DH was very kind and understanding. He hugged me while I cried and he called a parts place and got replacement parts ordered right away. They'll be here in about 10 days. That's right. No vacuuming my house for 10 days. The house I'm supposedly keeping very clean to protect DH from contracting any nasty bug and dying on me.

That segued into a revival of a discussion that did not happen on Wed. night. In which, we learn *again* that Goldy is much too uncommunicative with the world in general and DH in the specific. Accompanied by much crying (me) and professions of undying love (both).

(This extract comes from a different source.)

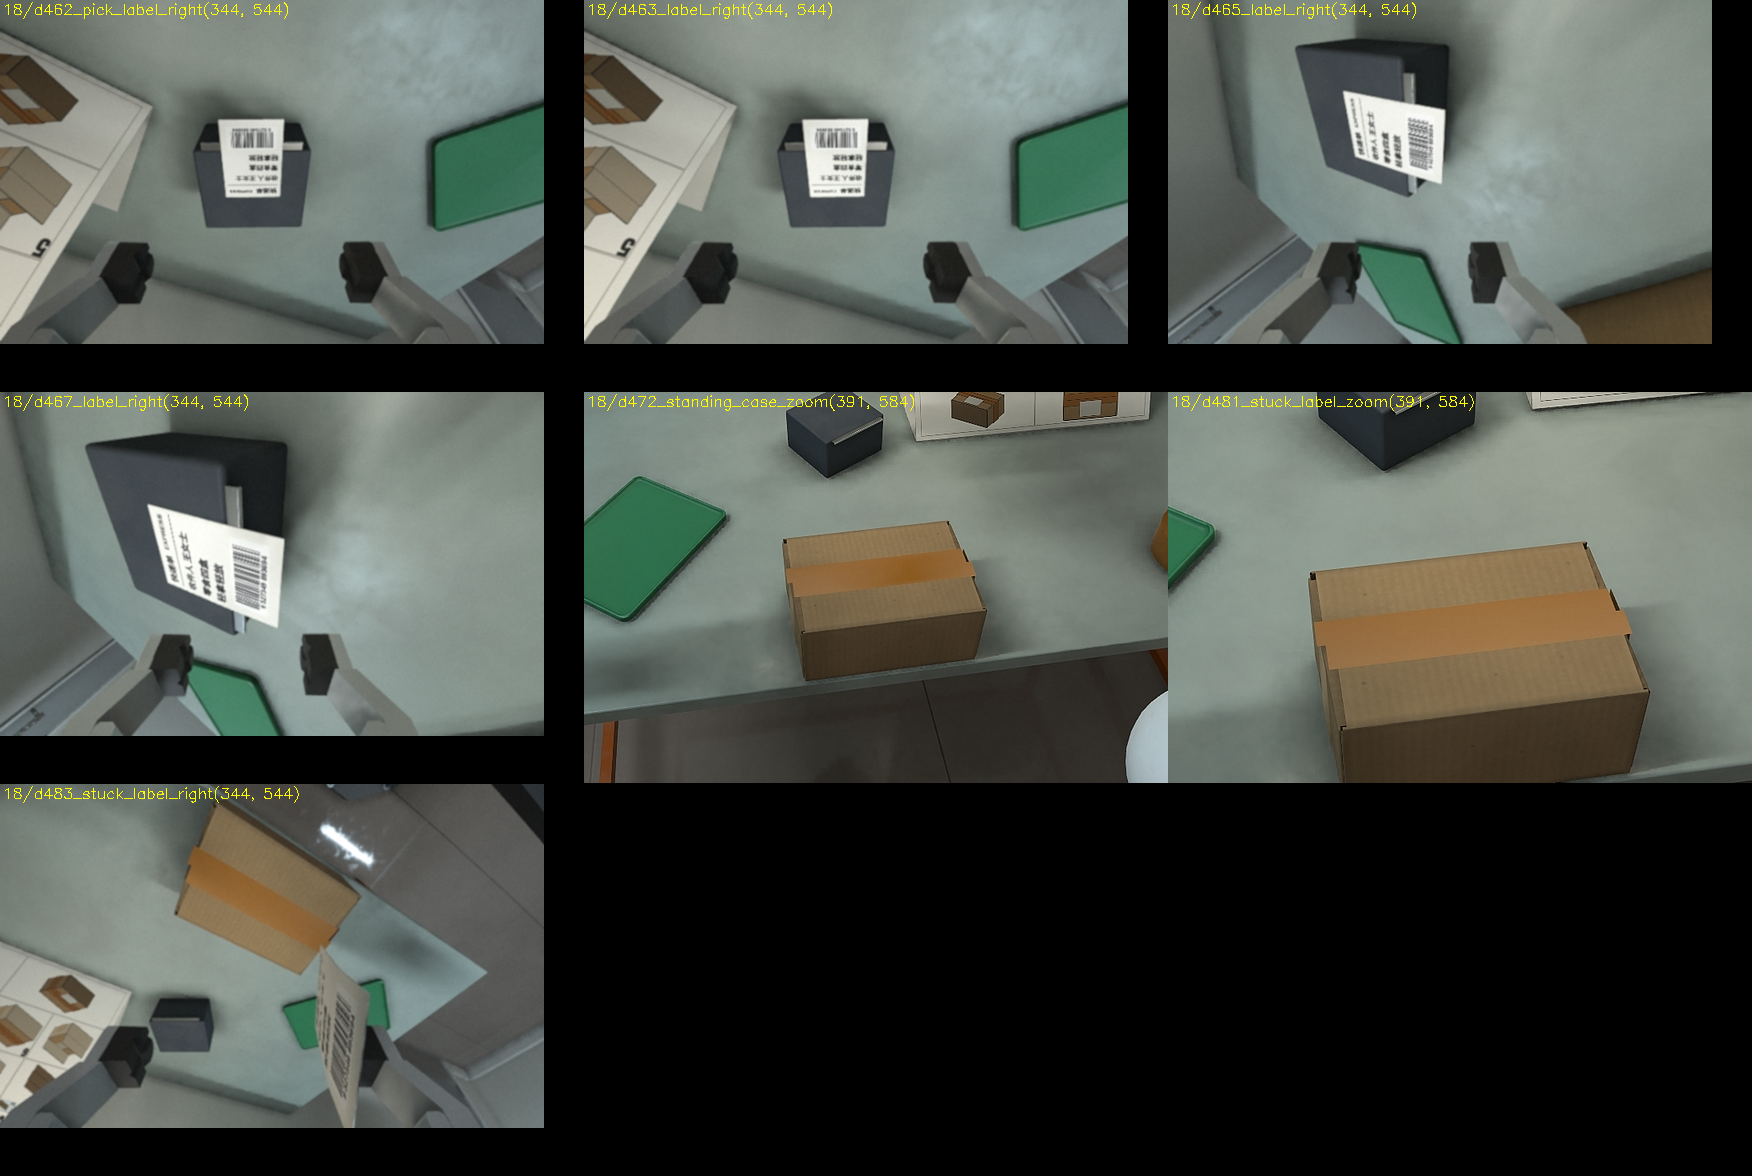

Next was a major "discussion" with Rupert about the necessity of cleaning his bedroom and bathroom. Actually cleaning it as opposed to going into his room for 3 hours and hoping no one will check how well he did when he comes back out. And I just don't understand at all why this is so fucking hard. Every Single Day someone tells him to clean his room, straighten it up a little today, so it will be easier to get cleaned up tomorrow, bring those empty dishes that you're not supposed to have in your room anyway down to the kitchen, and yet, at least once per month, we go through this teeth-pulling ritual of trying to get his room clean enough that a normal person could live in it. Tomorrow, I'll get to go throught the same ritual with the girl. While simultaneously trying to get another 3 hrs 55 min of paying work done. As a long-lost-friend used to say, "Oh, Joy unconfined!"

So here I am, completely brain dead, with red, swollen, eyes, and little rivulets of tears just spontaneously erupting. It occurs to me that I'm going to have to get used to this. It's going to be this way for the rest of my life. I'll be the woman with the continuously red eyes. It already started a week ago. I went into work with obviously red eyes and had to talk to people. They kindly refrained from mentioning it. At least twice during the past week I had to look contractors in the eye and pretend that they weren't pretending my eyes weren't red. I can hear it now, they'll start saying things like "that Goldy, she does a great job. A little weepy, but she still does great work." (Because they're totally telling me the great work part right now). That'll last for a little while. Then there'll be the ones who wonder how the hell I manage to keep my job. Who in the world hires a woman who just cries all the time, sometimes for no apparent reason?

Maybe it won't be so bad. I mean, there are weirder eccentricities, right? Or maybe I'll dry up eventually. You've got to run out of tears sometime. Even if you're well-hydrated, you're just going to run out of tears. It's that or run out of things to cry about.

Also, I think I'm going to be a very cranky old woman.